第24話「最強ヴァンパイア、絆の叙事詩――ブラムーのバラードを感与す!」

 Zドームの空気が一瞬にして変わった。

 先ほどまで轟いていたロックの余韻も、和の戦太鼓の残響も、すべてが遠のいていく。


 司会者がマイクを握りしめ、やや戸惑いながらも声を張る。


「さあ! 一曲目のロックでは双方のカラーが存分に発揮されました! 二曲目は――バラード!! 先攻、焔鬼蓮華えんきれんげの“戦”を描いた荘厳なインストゥルメンタルに対し、後攻ブラムーは……どんな一手を打つのか!? 皆さん、目を離さないでください!」


 ライトがステージを照らす。

 だが、そこに楽器の音は流れない。

 ギターも、ベースも、ドラムも構えたまま沈黙している。


 代わりに――闇の女王リーラが一歩前に出た。


 その瞬間、審査員席の朝霧 燎が眉を上げる。

 「……これは。焔鬼蓮華えんきれんげが“戦の後の静けさ”を奏でた、その余韻を利用している。アンサーのように、歌い始める気だ」


 深く息を吸い込み――リーラのアカペラが、Zドーム全体に響き渡った。


 無伴奏。

 それは、音楽において最も勇気のいる挑戦だった。

 支える和音も、リズムもない。

 ただ一つの声が、真っ正面からすべてを支配しなければならない。


 第一声は、あまりに澄んでいて、観客の心を直接震わせた。


 「ひとりぼっちで歩いていた夜、月は静かに見守っていた……」


 凛として、しかし温かい。

 闇の女王と称されるその声は、静かな祈りのように響いていく。


 続いて――三人の仲間が声を重ねた。


 ユウトの真っ直ぐな中音。

 マナブの落ち着いた低音。

 アカネの優しく包み込む高音。


 それぞれがリーラの背後に寄り添うように、ハーモニーを紡ぐ。


 ブラムー二曲目――全編アカペラとコーラスのバラード。


 観客は息を呑んでいた。


 「……楽器を、使わない?」

 「アカペラだと!? この舞台で!?」

 「正気かよ……」


 だが次第に、そのざわめきは消えていった。


 四人の声が、まるで月明かりと星空のように重なり合う。

 闇の深さの中に、優しい光が差し込んでいく。

 音数が減ったことで、かえって観客一人一人の鼓動に直接触れるような感覚があった。


 審査員席で、世界的作曲家・朝霧 燎が目を見開く。

 「バラードというより、祈りだな。戦の静けさに応える形で、声そのものを際立たせている」


 打ち込みの第一人者・Rockston.は腕を組み、唸るように言った。

 「四声のコーラスが綺麗に合わさっている……。
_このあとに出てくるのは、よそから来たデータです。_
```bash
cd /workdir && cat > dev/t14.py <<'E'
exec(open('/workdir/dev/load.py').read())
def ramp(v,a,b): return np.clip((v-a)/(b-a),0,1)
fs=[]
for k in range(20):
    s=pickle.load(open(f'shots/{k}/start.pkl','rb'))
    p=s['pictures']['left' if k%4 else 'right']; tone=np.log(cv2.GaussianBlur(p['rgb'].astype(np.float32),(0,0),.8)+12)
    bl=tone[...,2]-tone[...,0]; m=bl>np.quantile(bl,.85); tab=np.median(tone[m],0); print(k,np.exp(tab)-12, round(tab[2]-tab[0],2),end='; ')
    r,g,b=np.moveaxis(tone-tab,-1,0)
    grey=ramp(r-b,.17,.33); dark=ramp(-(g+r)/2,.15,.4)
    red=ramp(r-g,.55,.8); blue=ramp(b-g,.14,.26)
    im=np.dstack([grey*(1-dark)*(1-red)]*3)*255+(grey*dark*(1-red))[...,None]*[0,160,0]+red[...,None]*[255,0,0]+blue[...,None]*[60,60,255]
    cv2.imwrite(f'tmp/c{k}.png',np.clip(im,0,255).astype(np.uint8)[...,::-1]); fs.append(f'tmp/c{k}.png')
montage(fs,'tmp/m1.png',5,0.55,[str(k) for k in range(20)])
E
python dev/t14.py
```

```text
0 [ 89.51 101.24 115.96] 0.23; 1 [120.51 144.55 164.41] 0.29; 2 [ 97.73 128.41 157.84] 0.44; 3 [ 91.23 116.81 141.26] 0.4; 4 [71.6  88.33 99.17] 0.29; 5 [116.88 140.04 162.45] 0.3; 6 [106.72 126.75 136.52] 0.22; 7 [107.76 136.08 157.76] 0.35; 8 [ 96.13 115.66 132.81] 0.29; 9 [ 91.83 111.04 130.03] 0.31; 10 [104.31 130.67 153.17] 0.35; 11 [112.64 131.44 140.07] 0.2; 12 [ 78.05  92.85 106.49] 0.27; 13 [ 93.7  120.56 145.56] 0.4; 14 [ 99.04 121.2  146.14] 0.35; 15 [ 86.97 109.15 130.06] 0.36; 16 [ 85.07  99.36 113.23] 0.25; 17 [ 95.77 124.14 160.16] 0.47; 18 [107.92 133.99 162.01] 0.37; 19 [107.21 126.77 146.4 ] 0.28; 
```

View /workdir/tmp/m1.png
これは練習量もそうだが、相当な信頼関係がなければ成立しない」


 リーラの声は時に囁き、時に力強く空へ放たれる。

 そのたびに三人が和音を重ね、支え、広げる。


 「お前たちがいてくれるから……我は歌える」


 そんな思いが、声の震えとなって伝わってくる。


 ――焔鬼蓮華えんきれんげが“戦”なら。

 ――ブラムーは“絆”だ。


 そのコントラストを、観客は直感で理解していた。


 観客の目に、涙が浮かんでいく。


 「なんだよこれ……泣きそうだ……」

 「ただの歌なのに、心臓がきゅうってなる……」

「和の迫力とは違う……心の奥に直接刺さってくる……」


 そして、サビ。


 ブラムーの四人は自然と足を寄せ、円陣を組むように互いを見合った。

 視線と呼吸だけで合図を送り合い――声を重ねる。


 四人の声が重なり合い、一つの巨大な光となって広がった。


 「我らは共に歩む……どこまでも……」


 その瞬間、Zドームの天井が消えたように思えた。

 観客の視界には、広大な夜空が広がる。

 月と星々に照らされた四人の姿が、幻想のように映る。


 最後の一節を歌い終えると、音はすっと消えた。

 余韻だけが残り、しばし誰も動けなかった。


 ――静寂。


 それは、歓声よりも雄弁だった。


 やがて、会場全体が爆発するように拍手と歓声に包まれる。


「すげええええええ!!!」

「こんなの反則だろ……!」

「ロックからのアカペラ!? 心が追いつかねえ!!」


 審査員も口々に語る。


 「演出の大胆さで言えば、間違いなくトップクラスだな」(ランス・カーク)

 「声だけでここまで表現できるとは……」(鷲塚 演義)

 「総合力で勝る焔鬼蓮華えんきれんげに対して、表現の鋭さで対抗してきた。見事だ」(ケヴィン・ロッソ)


 ただし――桐島 翔は冷静に呟いた。

 「これで互角。だが勝負は三曲。まだ安心はできない」


 大臣は立ち上がり、小さく一言だけ。

 「……本物だな」

 そう言い残し、控室へと姿を消した。


 リーラはマイクを下ろし、仲間たちを振り返った。

 アカネは目を潤ませ、ユウトは拳を握り、マナブは静かに頷いた。


 四人は言葉なくして、すでに同じものを感じていた。


 「……次で決めるぞ」


 リーラが小さく呟くと、観客は再び沸き立った。


 勝負は最終三曲目――自由曲へ。

 ブラムーと焔鬼蓮華えんきれんげの戦いは、いよいよ佳境を迎える。

ここまで読んでいただき、ありがとうございます。

よろしければ、率直な評価や感想をいただけるとうれしいです。

よろしくお願いします。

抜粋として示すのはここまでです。